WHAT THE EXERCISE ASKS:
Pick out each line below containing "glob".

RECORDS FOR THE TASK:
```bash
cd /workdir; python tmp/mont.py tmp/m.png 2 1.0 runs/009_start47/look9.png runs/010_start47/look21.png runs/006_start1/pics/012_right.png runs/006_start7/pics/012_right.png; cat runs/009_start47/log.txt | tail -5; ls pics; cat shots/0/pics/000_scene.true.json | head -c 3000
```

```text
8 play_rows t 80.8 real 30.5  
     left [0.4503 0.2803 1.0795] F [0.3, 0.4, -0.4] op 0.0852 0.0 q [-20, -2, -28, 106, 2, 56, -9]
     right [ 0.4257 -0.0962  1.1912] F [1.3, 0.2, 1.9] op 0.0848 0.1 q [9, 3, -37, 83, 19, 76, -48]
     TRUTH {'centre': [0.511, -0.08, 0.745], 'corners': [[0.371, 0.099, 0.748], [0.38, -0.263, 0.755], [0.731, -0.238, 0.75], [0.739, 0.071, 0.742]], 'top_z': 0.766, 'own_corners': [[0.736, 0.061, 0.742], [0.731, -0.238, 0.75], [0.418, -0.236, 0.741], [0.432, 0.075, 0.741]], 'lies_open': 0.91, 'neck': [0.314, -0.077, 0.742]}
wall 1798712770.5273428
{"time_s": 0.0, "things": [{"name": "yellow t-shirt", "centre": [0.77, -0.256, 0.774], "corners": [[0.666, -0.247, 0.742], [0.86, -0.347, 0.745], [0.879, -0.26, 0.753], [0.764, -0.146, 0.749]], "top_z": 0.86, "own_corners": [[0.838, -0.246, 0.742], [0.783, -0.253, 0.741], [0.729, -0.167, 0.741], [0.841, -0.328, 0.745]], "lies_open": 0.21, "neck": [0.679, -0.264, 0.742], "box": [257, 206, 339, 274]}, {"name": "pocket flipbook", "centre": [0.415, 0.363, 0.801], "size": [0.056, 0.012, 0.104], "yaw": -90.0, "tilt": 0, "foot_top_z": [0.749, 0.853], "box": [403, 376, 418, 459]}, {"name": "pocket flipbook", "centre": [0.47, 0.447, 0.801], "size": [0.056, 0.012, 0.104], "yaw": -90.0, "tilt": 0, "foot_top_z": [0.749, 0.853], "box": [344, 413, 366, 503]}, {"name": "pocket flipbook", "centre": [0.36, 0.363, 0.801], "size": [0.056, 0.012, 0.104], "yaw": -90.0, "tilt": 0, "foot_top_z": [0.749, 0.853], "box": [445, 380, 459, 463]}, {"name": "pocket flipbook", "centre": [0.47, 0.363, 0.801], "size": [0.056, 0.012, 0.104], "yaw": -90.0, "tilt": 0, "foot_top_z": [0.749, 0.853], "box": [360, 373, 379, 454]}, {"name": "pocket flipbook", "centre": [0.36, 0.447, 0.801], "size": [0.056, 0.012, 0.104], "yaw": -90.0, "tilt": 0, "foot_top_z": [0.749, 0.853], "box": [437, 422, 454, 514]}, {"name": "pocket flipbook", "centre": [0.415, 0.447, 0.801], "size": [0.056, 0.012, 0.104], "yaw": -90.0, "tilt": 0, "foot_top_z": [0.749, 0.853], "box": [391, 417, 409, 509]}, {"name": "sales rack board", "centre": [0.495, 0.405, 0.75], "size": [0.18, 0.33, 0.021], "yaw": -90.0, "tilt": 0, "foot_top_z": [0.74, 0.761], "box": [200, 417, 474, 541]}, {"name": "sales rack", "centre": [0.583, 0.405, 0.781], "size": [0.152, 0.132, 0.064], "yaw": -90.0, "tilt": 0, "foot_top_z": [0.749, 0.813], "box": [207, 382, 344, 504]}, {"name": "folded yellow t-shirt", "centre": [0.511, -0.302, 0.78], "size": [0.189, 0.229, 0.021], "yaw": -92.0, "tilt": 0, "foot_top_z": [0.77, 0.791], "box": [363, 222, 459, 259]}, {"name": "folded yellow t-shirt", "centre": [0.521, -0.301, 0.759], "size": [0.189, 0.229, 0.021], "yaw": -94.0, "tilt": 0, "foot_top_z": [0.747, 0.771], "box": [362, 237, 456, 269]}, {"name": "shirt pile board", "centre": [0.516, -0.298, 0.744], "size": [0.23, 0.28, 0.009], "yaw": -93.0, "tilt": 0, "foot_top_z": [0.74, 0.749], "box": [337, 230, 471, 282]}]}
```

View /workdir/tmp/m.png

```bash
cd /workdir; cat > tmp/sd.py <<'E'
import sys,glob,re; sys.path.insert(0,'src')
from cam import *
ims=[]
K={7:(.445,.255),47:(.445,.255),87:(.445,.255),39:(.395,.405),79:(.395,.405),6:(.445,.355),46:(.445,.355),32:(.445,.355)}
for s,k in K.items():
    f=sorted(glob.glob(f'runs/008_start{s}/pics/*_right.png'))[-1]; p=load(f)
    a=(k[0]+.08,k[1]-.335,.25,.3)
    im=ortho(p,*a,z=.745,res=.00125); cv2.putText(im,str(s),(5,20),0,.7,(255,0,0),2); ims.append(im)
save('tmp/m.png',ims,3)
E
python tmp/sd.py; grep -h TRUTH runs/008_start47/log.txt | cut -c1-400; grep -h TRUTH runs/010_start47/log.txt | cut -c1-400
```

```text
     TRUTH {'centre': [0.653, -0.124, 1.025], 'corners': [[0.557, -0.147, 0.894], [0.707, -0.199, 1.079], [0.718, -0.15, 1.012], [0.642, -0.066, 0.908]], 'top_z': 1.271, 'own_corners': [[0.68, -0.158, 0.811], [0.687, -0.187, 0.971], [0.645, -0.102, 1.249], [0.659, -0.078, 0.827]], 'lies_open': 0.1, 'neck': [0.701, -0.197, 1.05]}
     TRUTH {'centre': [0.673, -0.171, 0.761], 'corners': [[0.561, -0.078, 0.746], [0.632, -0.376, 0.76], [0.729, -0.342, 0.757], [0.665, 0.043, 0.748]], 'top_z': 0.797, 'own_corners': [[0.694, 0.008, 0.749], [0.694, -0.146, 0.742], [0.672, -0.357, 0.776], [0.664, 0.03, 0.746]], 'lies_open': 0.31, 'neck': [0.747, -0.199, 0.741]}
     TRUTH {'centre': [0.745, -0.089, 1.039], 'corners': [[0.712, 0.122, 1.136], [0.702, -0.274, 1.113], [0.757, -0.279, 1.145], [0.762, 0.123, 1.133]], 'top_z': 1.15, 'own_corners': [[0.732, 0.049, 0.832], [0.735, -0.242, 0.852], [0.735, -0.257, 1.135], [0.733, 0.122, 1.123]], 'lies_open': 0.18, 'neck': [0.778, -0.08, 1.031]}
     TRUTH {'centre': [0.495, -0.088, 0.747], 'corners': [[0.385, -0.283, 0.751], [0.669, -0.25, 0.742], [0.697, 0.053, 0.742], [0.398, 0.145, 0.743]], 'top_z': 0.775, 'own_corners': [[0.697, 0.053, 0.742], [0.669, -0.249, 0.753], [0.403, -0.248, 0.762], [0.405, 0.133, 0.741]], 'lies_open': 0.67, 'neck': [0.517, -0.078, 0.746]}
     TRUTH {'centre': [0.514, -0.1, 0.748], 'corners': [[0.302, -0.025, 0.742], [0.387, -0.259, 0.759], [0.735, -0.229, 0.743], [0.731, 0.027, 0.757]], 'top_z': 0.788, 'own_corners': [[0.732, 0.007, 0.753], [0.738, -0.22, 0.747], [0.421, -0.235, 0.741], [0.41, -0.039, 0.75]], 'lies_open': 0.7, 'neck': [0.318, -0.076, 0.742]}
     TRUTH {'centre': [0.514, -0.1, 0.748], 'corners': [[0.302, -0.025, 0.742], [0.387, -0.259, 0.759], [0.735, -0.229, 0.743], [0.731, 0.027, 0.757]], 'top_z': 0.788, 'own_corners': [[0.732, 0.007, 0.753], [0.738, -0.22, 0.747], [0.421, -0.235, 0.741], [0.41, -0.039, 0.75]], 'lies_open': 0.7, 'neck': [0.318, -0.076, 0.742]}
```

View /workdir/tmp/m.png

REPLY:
import sys,glob,re; sys.path.insert(0,'src')
    f=sorted(glob.glob(f'runs/008_start{s}/pics/*_right.png'))[-1]; p=load(f)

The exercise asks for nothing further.